The paper tackles the problem of seed chaining in nanopore sequencing, which is challenged by high error rates and fixed gap penalties, by introducing a hybrid framework that combines graph neural networks with dynamic programming; it achieves 99.94% precision and 40.07% recall, with a 25.0% relative improvement over baselines while maintaining real-time performance.
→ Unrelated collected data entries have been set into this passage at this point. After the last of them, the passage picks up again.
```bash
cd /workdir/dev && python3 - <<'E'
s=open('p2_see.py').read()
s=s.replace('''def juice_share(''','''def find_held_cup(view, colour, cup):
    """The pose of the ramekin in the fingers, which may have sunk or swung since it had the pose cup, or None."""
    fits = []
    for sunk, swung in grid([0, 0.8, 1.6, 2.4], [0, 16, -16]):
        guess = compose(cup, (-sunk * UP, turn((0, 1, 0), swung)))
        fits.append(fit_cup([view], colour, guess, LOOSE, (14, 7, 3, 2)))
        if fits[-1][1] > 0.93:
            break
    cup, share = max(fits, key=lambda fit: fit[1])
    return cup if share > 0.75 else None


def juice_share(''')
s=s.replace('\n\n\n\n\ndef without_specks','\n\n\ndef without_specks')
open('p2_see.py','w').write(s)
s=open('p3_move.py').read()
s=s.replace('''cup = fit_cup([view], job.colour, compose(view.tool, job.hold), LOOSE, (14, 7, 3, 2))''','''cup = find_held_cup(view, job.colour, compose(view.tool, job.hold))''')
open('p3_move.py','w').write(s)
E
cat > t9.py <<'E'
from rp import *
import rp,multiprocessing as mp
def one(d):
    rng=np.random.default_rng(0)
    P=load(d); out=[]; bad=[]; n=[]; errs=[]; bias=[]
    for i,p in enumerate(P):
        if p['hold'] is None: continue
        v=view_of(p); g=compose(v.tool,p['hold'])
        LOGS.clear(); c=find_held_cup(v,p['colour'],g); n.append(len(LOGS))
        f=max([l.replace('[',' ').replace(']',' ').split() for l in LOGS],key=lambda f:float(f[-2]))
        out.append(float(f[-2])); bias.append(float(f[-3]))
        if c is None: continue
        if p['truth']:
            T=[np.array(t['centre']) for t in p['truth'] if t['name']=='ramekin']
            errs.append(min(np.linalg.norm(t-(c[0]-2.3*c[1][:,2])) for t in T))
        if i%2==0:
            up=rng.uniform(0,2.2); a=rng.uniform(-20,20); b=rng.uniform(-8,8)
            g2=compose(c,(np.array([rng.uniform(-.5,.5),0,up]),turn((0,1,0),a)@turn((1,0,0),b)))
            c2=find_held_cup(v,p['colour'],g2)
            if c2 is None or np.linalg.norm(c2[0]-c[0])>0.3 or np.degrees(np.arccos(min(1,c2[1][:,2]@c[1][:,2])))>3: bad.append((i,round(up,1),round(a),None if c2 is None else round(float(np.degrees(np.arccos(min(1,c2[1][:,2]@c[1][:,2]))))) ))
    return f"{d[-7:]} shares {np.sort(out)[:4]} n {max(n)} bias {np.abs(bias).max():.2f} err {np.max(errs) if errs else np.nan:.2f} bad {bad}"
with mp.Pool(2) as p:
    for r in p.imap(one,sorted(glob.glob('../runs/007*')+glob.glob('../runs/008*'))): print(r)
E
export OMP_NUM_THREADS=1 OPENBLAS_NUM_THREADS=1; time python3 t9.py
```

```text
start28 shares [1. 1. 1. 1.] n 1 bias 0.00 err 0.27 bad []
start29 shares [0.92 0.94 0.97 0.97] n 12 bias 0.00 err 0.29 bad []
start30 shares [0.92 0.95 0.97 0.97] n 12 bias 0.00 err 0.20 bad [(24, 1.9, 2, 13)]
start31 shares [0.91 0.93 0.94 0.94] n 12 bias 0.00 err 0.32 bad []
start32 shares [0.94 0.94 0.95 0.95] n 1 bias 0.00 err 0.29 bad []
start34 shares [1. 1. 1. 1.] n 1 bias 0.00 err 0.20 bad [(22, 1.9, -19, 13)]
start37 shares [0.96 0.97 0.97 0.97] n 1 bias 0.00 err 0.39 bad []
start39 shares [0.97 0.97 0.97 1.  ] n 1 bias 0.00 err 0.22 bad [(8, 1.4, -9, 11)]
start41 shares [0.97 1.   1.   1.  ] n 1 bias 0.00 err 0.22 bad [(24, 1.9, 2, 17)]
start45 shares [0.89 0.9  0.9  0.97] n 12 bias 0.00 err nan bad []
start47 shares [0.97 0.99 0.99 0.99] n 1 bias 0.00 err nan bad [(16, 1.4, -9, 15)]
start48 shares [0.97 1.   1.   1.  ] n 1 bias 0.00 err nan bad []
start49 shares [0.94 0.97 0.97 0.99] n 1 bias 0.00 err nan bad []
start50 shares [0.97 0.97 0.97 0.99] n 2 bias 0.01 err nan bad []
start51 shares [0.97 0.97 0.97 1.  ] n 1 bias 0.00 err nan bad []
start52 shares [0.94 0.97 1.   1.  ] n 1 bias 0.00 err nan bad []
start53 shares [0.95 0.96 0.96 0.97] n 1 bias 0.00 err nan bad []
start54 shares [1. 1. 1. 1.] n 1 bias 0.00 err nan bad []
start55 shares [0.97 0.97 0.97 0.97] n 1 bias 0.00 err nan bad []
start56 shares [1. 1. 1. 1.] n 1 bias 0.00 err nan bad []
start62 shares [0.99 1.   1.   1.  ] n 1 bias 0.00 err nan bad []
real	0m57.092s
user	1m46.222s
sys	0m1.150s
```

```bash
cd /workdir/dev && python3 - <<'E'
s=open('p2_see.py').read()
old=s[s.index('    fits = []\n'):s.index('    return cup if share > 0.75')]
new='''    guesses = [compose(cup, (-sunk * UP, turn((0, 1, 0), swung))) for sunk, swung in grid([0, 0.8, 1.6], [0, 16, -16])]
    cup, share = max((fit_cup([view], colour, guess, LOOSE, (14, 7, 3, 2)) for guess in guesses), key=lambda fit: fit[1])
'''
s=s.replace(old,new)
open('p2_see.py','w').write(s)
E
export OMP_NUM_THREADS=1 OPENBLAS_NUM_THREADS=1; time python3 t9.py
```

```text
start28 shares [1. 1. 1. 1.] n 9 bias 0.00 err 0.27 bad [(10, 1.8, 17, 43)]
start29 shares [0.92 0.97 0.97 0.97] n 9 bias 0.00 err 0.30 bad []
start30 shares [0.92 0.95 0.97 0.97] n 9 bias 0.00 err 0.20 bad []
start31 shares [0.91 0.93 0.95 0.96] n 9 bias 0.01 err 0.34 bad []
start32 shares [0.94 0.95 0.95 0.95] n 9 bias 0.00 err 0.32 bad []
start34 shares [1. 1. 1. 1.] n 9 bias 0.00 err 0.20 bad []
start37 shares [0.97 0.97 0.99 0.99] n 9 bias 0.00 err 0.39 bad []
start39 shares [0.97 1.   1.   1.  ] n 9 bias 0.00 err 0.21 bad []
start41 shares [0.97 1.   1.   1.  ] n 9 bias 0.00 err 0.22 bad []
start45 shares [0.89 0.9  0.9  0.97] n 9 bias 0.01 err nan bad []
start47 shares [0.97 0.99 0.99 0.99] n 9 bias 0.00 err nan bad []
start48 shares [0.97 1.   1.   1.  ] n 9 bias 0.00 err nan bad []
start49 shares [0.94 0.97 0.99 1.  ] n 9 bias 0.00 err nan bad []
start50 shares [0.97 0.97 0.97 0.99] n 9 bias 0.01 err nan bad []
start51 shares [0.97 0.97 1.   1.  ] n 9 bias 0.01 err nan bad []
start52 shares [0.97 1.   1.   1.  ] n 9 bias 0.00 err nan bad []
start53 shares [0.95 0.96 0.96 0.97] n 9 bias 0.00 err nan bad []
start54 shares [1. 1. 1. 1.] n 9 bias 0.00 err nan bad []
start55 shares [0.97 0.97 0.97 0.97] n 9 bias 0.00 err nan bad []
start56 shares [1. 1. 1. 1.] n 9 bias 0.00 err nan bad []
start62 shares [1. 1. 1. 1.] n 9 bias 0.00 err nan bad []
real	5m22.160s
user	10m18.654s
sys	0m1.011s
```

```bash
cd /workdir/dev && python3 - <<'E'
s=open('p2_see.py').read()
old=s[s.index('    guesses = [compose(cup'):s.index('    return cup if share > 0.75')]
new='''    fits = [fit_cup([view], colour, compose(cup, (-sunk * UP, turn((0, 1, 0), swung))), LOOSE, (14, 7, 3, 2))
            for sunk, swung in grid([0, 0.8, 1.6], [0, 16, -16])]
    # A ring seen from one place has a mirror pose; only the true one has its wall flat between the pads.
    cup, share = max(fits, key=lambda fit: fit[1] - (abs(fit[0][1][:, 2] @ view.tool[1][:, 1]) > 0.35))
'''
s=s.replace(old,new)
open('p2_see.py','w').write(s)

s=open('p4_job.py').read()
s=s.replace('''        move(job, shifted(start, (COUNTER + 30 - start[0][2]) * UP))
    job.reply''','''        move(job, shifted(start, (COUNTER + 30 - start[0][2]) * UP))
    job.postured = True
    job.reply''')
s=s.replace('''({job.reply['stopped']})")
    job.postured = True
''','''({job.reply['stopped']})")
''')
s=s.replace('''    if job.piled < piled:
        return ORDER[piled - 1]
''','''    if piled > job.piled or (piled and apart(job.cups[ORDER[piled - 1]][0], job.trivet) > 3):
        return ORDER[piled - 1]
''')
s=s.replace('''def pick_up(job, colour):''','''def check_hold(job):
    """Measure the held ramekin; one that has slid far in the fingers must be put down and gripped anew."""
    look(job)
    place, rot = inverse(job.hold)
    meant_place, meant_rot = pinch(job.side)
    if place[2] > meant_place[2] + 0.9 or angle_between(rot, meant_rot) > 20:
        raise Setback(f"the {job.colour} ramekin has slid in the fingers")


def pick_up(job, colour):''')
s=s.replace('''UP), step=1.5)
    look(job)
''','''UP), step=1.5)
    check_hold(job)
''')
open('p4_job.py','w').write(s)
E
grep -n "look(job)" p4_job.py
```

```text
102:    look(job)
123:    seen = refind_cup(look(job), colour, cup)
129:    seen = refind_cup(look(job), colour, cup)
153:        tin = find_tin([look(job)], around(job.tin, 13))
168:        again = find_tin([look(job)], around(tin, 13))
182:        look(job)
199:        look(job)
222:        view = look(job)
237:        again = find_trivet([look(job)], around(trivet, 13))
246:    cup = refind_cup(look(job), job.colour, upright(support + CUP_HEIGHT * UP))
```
Nanopore sequencing enables real-time long-read DNA sequencing with reads exceeding 10 kilobases, but inherent error rates of 12-15 percent present significant computational challenges for read alignment. The critical seed chaining step must connect exact k-mer matches between reads and reference genomes while filtering spurious matches, yet state-of-the-art methods rely on fixed gap penalty functions unable to adapt to varying genomic contexts including tandem repeats and structural variants. This paper presents RawHash3, a hybrid framework combining graph neural networks with classical dynamic programming for adaptive seed chaining that maintains real-time performance while providing statistical guarantees. We formalize seed chaining as graph learning where seeds constitute nodes with 12-dimensional feature vectors and edges encode 8-dimensional spatial relationships including gap consistency. Our architecture employs three-layer EdgeConv GNN with confidence-based method selection that dynamically switches between learned guidance and algorithmic fallback. Comprehensive evaluation on 1,000 synthetic nanopore reads with 5,200 test seeds demonstrates RawHash3 achieves 99.94 percent precision and 40.07 percent recall, representing statistically significant 25.0 percent relative improvement over baseline with p less than 0.001. The system maintains median inference latency of 1.59ms meeting real-time constraints, while demonstrating superior robustness with 100 percent success rate under 20 percent label corruption versus baseline degradation to 30.3 percent. Cross-validation confirms stability establishing graph neural networks as viable approach for production genomics pipelines.